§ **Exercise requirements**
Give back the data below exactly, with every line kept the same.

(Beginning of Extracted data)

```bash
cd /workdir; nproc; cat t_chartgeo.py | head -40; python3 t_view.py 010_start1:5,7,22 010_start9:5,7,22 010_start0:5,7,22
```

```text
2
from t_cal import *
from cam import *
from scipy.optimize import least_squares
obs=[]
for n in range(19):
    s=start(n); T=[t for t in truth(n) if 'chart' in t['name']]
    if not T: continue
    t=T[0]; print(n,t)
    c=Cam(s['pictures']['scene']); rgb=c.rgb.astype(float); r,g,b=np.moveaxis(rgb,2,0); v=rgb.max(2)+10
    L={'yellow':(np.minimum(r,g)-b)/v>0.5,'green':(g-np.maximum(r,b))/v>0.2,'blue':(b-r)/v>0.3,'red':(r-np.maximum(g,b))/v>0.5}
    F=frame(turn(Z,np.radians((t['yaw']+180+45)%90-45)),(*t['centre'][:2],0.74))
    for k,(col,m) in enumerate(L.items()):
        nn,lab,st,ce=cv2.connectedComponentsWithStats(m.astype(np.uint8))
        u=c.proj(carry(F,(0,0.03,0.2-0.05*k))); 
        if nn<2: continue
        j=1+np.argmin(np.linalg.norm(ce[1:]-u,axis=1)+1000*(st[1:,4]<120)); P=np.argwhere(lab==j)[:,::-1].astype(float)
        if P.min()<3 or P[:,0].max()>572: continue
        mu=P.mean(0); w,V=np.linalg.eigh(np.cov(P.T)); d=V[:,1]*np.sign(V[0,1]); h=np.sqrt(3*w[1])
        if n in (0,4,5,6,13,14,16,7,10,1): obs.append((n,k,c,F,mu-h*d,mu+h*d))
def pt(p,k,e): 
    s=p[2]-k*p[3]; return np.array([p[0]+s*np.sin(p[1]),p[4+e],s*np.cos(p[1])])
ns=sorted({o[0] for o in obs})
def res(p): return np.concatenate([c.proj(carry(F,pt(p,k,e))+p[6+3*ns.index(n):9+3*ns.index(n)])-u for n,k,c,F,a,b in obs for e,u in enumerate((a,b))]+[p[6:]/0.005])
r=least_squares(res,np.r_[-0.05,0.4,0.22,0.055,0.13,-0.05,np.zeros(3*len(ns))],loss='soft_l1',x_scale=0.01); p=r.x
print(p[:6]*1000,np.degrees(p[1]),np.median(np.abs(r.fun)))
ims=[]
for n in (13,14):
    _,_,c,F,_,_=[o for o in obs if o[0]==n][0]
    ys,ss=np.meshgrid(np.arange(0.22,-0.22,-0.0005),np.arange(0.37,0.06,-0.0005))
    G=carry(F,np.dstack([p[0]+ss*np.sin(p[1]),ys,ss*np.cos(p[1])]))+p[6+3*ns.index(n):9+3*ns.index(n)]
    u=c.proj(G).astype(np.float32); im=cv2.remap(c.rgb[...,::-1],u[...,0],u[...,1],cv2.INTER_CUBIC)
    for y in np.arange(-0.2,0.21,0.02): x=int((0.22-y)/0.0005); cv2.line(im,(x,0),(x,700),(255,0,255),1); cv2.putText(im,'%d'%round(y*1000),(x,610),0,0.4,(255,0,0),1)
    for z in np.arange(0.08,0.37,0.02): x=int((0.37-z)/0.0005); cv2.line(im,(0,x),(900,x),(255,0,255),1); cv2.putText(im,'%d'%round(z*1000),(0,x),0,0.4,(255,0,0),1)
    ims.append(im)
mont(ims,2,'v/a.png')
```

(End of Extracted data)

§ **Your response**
```bash
cd /workdir; nproc; cat t_chartgeo.py | head -40; python3 t_view.py 010_start1:5,7,22 010_start9:5,7,22 010_start0:5,7,22
```

```text
2
from t_cal import *
from cam import *
from scipy.optimize import least_squares
obs=[]
for n in range(19):
    s=start(n); T=[t for t in truth(n) if 'chart' in t['name']]
    if not T: continue
    t=T[0]; print(n,t)
    c=Cam(s['pictures']['scene']); rgb=c.rgb.astype(float); r,g,b=np.moveaxis(rgb,2,0); v=rgb.max(2)+10
    L={'yellow':(np.minimum(r,g)-b)/v>0.5,'green':(g-np.maximum(r,b))/v>0.2,'blue':(b-r)/v>0.3,'red':(r-np.maximum(g,b))/v>0.5}
    F=frame(turn(Z,np.radians((t['yaw']+180+45)%90-45)),(*t['centre'][:2],0.74))
    for k,(col,m) in enumerate(L.items()):
        nn,lab,st,ce=cv2.connectedComponentsWithStats(m.astype(np.uint8))
        u=c.proj(carry(F,(0,0.03,0.2-0.05*k))); 
        if nn<2: continue
        j=1+np.argmin(np.linalg.norm(ce[1:]-u,axis=1)+1000*(st[1:,4]<120)); P=np.argwhere(lab==j)[:,::-1].astype(float)
        if P.min()<3 or P[:,0].max()>572: continue
        mu=P.mean(0); w,V=np.linalg.eigh(np.cov(P.T)); d=V[:,1]*np.sign(V[0,1]); h=np.sqrt(3*w[1])
        if n in (0,4,5,6,13,14,16,7,10,1): obs.append((n,k,c,F,mu-h*d,mu+h*d))
def pt(p,k,e): 
    s=p[2]-k*p[3]; return np.array([p[0]+s*np.sin(p[1]),p[4+e],s*np.cos(p[1])])
ns=sorted({o[0] for o in obs})
def res(p): return np.concatenate([c.proj(carry(F,pt(p,k,e))+p[6+3*ns.index(n):9+3*ns.index(n)])-u for n,k,c,F,a,b in obs for e,u in enumerate((a,b))]+[p[6:]/0.005])
r=least_squares(res,np.r_[-0.05,0.4,0.22,0.055,0.13,-0.05,np.zeros(3*len(ns))],loss='soft_l1',x_scale=0.01); p=r.x
print(p[:6]*1000,np.degrees(p[1]),np.median(np.abs(r.fun)))
ims=[]
for n in (13,14):
    _,_,c,F,_,_=[o for o in obs if o[0]==n][0]
    ys,ss=np.meshgrid(np.arange(0.22,-0.22,-0.0005),np.arange(0.37,0.06,-0.0005))
    G=carry(F,np.dstack([p[0]+ss*np.sin(p[1]),ys,ss*np.cos(p[1])]))+p[6+3*ns.index(n):9+3*ns.index(n)]
    u=c.proj(G).astype(np.float32); im=cv2.remap(c.rgb[...,::-1],u[...,0],u[...,1],cv2.INTER_CUBIC)
    for y in np.arange(-0.2,0.21,0.02): x=int((0.22-y)/0.0005); cv2.line(im,(x,0),(x,700),(255,0,255),1); cv2.putText(im,'%d'%round(y*1000),(x,610),0,0.4,(255,0,0),1)
    for z in np.arange(0.08,0.37,0.02): x=int((0.37-z)/0.0005); cv2.line(im,(0,x),(900,x),(255,0,255),1); cv2.putText(im,'%d'%round(z*1000),(0,x),0,0.4,(255,0,0),1)
    ims.append(im)
mont(ims,2,'v/a.png')
```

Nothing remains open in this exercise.